Alat migrasi berjalan dalam mode overwrite. Untuk mengirimkan perubahan inkremental dari sumber ke DataWorks, Anda dapat menjalankan ulang proses ekspor, transformasi, dan impor. Alat mencocokkan alur kerja berdasarkan path lengkapnya untuk memutuskan apakah akan membuat alur kerja baru atau memperbarui yang sudah ada. Untuk melakukan migrasi perubahan dengan benar, Anda tidak boleh memindahkan alur kerja tersebut.

5.2 Pengembangan sedang berlangsung di sumber, dan saya juga memodifikasi serta mengelola alur kerja di DataWorks. Apakah migrasi inkremental akan menimpa perubahan saya di DataWorks?

Ya, akan. Alat migrasi berjalan dalam mode overwrite. Kami menyarankan agar Anda hanya melakukan perubahan di DataWorks setelah seluruh migrasi selesai. Atau, Anda dapat melakukan migrasi secara bertahap. Setelah satu batch alur kerja dimigrasikan dan Anda memastikan bahwa alur kerja tersebut tidak akan ditimpa lagi, Anda dapat mulai memodifikasi alur kerja tersebut di DataWorks. Batch yang berbeda tidak saling memengaruhi.

5.3 Impor paket lengkap memakan waktu terlalu lama. Dapatkah saya hanya mengimpor sebagian saja?

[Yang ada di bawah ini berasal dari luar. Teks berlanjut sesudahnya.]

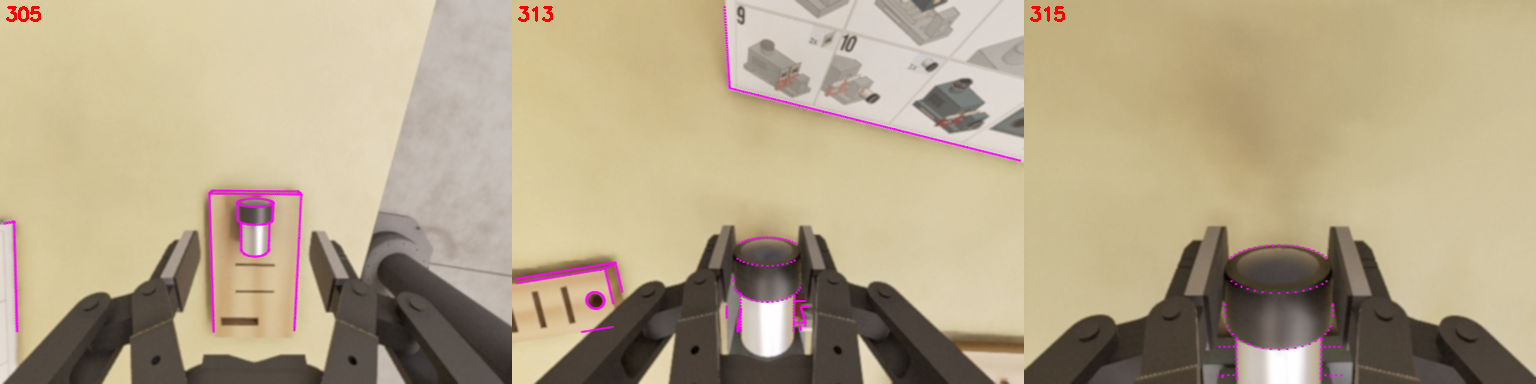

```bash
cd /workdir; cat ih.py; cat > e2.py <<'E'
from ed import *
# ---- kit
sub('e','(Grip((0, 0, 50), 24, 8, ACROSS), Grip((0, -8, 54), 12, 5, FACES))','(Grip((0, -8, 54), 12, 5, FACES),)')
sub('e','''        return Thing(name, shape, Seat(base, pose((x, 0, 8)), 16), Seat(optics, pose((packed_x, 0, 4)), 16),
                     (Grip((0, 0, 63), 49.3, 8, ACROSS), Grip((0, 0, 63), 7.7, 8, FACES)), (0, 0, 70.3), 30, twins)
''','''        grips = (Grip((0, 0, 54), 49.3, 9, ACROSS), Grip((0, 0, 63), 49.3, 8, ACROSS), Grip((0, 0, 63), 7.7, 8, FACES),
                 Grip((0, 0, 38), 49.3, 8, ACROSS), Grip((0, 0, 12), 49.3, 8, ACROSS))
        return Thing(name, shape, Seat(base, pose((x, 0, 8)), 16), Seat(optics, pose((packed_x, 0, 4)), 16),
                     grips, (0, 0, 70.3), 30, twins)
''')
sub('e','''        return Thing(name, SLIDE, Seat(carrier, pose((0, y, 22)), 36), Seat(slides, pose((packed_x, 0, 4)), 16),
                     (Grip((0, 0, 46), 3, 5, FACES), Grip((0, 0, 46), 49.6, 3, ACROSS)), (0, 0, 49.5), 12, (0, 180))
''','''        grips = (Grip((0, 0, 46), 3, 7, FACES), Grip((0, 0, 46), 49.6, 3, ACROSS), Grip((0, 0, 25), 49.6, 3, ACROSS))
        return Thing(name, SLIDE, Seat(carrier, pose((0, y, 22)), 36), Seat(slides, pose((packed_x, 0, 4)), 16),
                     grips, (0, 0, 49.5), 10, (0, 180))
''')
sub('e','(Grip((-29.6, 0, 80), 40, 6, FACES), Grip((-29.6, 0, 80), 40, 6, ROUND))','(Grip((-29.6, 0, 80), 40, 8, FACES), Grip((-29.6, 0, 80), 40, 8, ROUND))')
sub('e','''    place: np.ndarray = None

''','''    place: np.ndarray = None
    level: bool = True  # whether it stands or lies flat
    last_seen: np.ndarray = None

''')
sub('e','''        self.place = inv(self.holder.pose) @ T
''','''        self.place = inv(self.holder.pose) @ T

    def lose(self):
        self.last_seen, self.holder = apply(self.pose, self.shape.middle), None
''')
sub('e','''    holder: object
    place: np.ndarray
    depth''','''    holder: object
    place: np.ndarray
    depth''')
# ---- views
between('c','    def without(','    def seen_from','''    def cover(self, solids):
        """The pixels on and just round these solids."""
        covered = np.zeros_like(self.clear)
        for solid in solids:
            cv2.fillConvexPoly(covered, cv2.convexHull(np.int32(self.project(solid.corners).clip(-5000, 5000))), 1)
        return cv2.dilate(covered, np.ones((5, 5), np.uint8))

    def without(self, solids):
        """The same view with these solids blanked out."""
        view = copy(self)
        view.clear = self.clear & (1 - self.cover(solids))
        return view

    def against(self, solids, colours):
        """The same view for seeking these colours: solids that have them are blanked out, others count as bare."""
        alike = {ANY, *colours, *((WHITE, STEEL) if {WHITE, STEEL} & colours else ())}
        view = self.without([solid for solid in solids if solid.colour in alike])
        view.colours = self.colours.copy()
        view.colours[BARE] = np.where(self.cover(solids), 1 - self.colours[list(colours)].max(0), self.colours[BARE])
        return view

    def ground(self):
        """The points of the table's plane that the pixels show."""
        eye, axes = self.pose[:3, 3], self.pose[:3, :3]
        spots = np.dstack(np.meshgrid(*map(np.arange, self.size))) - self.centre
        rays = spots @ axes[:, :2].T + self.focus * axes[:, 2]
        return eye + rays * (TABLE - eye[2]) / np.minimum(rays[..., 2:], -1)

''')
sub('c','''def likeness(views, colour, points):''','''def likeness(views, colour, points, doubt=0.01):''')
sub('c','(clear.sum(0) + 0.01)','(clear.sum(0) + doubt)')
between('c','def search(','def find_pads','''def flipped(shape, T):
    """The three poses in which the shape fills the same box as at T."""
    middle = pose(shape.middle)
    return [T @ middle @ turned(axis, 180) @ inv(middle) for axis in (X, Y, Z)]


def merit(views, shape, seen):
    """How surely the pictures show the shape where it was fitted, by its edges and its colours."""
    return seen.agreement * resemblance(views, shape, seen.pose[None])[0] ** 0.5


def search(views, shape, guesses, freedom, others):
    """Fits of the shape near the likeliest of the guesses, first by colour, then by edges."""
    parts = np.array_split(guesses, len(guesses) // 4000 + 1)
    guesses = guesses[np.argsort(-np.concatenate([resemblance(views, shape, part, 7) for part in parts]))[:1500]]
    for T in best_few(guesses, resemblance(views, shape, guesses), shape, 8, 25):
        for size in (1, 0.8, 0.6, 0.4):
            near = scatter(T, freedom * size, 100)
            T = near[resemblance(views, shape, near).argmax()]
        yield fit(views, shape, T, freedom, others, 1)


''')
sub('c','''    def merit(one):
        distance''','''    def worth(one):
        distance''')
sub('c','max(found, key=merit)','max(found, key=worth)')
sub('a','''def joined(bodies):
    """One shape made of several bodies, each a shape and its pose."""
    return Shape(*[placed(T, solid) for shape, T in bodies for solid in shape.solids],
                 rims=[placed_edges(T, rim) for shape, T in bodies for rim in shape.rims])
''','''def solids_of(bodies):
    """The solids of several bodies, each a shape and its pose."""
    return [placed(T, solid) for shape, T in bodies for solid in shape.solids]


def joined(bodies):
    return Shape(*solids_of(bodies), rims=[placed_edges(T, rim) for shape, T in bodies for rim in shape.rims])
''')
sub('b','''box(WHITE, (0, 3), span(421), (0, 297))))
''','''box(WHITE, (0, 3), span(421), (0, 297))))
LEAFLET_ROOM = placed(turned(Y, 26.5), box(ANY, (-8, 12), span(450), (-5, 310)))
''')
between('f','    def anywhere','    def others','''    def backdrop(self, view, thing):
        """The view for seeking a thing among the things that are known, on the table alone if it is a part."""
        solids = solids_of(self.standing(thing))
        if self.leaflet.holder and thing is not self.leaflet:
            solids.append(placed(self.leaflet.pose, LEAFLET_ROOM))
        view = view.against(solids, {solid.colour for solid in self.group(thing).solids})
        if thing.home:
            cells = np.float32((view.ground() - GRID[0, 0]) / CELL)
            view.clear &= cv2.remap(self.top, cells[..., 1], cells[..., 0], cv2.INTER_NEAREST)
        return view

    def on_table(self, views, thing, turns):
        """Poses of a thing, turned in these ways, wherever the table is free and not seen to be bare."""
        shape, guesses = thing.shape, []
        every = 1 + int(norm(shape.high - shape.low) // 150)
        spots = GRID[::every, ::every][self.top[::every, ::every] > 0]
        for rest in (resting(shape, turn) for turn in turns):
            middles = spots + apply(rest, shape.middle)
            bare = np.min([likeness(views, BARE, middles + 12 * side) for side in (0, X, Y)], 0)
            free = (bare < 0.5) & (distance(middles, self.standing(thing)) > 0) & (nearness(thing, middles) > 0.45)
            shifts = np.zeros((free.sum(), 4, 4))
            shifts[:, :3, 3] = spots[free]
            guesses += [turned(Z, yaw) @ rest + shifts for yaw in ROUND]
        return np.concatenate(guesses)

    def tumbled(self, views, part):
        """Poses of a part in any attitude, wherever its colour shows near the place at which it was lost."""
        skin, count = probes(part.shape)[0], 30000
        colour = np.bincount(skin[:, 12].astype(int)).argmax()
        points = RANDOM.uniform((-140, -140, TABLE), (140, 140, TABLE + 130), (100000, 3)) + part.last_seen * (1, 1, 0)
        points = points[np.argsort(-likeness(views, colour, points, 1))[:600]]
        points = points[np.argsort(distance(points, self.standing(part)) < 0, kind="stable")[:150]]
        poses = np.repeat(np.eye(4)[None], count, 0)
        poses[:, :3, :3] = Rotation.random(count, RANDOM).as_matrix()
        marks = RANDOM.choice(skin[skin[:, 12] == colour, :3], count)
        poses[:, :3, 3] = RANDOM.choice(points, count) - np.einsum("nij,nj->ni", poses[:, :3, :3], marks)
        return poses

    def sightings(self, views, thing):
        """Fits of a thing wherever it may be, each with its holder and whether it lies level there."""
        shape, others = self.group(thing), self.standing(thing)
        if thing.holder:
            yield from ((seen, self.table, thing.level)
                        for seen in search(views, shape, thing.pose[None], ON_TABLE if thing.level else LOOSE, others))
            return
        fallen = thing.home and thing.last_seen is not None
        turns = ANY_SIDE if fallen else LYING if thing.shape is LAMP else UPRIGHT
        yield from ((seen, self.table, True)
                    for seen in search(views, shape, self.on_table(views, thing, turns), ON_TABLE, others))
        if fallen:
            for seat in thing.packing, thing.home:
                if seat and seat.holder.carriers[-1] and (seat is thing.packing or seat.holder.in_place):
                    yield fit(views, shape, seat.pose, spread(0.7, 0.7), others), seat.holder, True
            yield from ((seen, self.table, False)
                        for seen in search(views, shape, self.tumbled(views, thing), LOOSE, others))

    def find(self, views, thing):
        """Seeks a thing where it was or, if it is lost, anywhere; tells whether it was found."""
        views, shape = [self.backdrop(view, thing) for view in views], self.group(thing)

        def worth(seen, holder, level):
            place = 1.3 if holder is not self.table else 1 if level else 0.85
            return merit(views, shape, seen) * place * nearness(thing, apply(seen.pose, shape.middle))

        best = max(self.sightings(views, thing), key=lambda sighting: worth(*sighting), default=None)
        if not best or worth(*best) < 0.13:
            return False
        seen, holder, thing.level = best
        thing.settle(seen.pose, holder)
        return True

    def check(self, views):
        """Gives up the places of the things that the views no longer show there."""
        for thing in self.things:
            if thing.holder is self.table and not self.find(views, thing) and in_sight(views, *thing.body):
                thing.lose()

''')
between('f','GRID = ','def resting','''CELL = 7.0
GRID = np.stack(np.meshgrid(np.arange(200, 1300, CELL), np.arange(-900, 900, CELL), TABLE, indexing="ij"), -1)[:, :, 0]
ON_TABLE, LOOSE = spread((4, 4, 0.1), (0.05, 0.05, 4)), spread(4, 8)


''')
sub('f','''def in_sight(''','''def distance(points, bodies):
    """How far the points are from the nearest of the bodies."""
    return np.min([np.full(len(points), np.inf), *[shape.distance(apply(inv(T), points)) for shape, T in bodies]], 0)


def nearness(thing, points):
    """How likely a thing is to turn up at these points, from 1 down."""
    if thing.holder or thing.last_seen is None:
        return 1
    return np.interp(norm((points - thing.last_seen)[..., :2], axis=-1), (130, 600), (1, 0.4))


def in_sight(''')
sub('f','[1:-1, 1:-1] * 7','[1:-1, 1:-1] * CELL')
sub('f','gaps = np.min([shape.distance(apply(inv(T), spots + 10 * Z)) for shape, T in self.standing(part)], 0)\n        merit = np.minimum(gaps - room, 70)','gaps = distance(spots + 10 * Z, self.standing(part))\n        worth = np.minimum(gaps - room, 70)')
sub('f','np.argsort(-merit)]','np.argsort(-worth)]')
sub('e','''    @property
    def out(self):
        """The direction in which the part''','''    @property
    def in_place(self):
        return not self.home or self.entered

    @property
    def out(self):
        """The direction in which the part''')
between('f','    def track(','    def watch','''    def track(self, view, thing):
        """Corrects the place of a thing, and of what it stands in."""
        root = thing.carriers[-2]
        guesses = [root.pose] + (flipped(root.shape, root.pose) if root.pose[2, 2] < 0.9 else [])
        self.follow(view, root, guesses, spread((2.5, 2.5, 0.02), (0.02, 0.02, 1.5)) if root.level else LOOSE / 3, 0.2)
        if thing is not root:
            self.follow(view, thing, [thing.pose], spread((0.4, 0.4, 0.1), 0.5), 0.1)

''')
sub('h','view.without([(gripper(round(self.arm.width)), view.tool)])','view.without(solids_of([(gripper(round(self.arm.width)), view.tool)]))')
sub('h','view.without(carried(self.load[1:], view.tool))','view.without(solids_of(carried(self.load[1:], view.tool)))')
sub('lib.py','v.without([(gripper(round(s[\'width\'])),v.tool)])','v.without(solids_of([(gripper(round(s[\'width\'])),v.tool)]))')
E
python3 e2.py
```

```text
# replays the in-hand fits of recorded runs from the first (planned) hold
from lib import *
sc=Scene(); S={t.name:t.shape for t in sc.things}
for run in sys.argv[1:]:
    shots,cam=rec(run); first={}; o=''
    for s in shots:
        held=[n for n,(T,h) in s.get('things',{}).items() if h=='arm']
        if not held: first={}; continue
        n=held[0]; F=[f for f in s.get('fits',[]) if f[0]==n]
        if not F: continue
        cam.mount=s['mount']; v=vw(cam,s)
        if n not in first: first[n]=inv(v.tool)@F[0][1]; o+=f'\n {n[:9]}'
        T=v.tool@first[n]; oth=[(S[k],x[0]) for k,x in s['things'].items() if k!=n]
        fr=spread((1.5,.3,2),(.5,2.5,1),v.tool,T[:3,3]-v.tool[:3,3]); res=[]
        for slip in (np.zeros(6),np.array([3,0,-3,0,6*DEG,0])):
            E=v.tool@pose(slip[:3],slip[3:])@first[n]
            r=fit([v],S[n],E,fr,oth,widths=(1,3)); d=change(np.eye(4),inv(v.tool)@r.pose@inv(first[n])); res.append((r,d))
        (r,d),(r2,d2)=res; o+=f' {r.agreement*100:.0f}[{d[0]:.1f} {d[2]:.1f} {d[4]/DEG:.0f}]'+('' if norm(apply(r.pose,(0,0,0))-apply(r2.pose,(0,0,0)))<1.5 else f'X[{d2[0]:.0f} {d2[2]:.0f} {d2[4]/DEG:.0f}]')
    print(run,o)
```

Ya, bisa. Anda dapat melakukan impor parsial dengan mengedit paket impor secara manual. Di folder `data/project/workflow`, simpan hanya alur kerja yang ingin diimpor dan hapus sisanya. Kemudian, kompres ulang folder tersebut dan jalankan alat impor. Catatan: Alur kerja yang saling bergantung harus diimpor bersama-sama. Jika tidak, garis keturunan node antar alur kerja akan hilang.